Last night, the magazine announced it would be hiring Charlie Rose, the PBS talk-show host, to be a new columnist. According to the release (here reprinted by the New York Observer's Reid Pillifant), "His BusinessWeek column will showcase smart conversations with the best thinkers, CEOs, politicians, and other newsmakers. Each week, Rose will offer insights into and takeaways from those who impact and drive the global business and financial markets."
Rose is an interesting choice, to say the least. A recent profile of the host by Fortune's David A. Kaplan called him "nothing if not ambitious," and showed him working nearly around the clock to court and curry favor with the executives and titans he interviews nightly.
One such titan is Mike Bloomberg, who told Fortune, "I always thought Charlie was a good interviewer, and his Southern charm made it easy for guests to tell their stories." Bloomberg likes Rose so much, he gives him free studio space to tape his shows and began rebroadcasting it nightly on Bloomberg Television.
It's probably just a coincidence that as Bloomberg takes over BusinessWeek, they're tapping Rose and his "smart conversations," right?
One thing that makes Rose as a columnist troubling is his reputation as a softball interviewer, someone who values chummy, civil discussion over challenging debate. He even crops up in You're Too Kind: A Brief History of Flattery by Richard Stengel, who notes the semantics of Rose's insistence that what he does isn't interviewing people, but rather hosting conversations with them: "An interview is between people of different status; a conversation is between people of the same status. Interviews are déclassé."
A New York magazine profile of Rose by Jeanie Kasindorf from 1992 unfavorably portrayed Rose as a name-dropper and social climber: "Rose runs the show much as a turn-of-the-century society hostess might run a salon. Within one hour, he can seem to be the best friend of such disparate guests as Jann Wenner, Oliver North, and Susan Faludi. At times he can be silly, giggling with his guests. At times he can be fawning ('a provocative piece,' he intoned to Henry Grunwald about his essay in Time; he called Abe Rosenthal 'a paragon in the world of newspapers')."
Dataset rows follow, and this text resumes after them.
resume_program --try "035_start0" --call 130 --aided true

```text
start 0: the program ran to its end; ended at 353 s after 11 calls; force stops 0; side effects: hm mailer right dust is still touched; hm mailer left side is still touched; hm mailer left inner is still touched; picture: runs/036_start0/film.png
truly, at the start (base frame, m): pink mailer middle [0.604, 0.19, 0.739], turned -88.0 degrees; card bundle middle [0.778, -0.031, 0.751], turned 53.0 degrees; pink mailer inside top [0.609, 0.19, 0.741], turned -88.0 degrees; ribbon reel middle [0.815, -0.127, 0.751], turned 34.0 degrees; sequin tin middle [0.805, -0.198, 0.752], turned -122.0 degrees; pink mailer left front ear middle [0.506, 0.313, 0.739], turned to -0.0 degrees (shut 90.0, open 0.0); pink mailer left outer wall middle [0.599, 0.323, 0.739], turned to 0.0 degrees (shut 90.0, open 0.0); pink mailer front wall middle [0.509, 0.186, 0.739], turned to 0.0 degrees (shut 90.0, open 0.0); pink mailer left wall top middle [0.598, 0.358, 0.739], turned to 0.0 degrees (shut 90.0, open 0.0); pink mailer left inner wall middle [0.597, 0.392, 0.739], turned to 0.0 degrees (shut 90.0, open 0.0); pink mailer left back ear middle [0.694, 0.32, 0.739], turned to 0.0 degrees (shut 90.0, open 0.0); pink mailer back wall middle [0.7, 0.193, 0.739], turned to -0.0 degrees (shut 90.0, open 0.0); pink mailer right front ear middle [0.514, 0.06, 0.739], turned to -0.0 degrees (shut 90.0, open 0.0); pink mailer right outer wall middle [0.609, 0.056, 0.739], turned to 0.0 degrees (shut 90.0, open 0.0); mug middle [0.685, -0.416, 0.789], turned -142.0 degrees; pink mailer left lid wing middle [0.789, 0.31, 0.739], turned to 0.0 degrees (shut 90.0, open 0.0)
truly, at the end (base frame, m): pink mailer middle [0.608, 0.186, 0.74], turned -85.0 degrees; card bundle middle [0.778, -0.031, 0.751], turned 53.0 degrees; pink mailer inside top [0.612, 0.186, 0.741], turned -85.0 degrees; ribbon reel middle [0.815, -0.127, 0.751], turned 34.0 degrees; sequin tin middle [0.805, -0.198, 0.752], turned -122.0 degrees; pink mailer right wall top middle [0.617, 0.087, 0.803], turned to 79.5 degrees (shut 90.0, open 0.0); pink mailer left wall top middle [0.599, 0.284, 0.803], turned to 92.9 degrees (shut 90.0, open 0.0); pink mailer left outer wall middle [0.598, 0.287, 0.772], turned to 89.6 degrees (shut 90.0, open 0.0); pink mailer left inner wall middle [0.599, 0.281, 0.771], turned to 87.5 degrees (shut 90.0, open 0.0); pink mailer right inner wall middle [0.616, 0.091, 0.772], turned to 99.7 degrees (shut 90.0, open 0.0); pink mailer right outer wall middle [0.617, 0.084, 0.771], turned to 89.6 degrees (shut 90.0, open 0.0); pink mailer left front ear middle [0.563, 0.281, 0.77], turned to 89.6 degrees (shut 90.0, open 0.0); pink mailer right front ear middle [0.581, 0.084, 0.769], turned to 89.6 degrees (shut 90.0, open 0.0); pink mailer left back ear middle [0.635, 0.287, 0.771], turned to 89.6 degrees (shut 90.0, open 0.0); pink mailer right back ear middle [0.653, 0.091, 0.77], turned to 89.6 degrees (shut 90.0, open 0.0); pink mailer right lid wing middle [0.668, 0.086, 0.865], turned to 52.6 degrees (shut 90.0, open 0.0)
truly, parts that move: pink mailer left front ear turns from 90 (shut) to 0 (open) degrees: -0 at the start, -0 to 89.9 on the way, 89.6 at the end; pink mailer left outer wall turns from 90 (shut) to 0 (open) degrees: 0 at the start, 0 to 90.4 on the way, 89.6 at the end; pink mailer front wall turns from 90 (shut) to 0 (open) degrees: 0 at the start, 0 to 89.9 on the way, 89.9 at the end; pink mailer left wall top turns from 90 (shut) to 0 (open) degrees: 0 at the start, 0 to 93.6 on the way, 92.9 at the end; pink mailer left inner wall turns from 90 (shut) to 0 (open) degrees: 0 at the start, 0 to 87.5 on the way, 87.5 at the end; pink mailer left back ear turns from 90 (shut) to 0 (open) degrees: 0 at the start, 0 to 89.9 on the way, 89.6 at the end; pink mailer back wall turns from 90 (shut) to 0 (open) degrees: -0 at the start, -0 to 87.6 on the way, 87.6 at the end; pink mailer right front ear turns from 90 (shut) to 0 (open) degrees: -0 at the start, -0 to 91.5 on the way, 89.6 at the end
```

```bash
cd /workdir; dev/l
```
There are also ethical questions, as when Rose also found himself at the center of a small scandal in 2002, after appearing at Coca-Cola's annual stockholders meeting and praising the company, which happens to underwrite his PBS show. He did so while also working for CBS on 60 Minutes II, which created the impression of a newsman doing an endorsement deal.
Rose is so helpful to corporate leaders, he reportedly brokers deals for them, even off air, as when Rose used "an off-the-record summit meeting for chief executives sponsored by Microsoft in mid-May" to broker peace between General Electric chairman Jeffrey Immelt and News Corp. chairman Rupert Murdoch, according to the New York Times' Brian Stelter. (That peace didn't last very long.)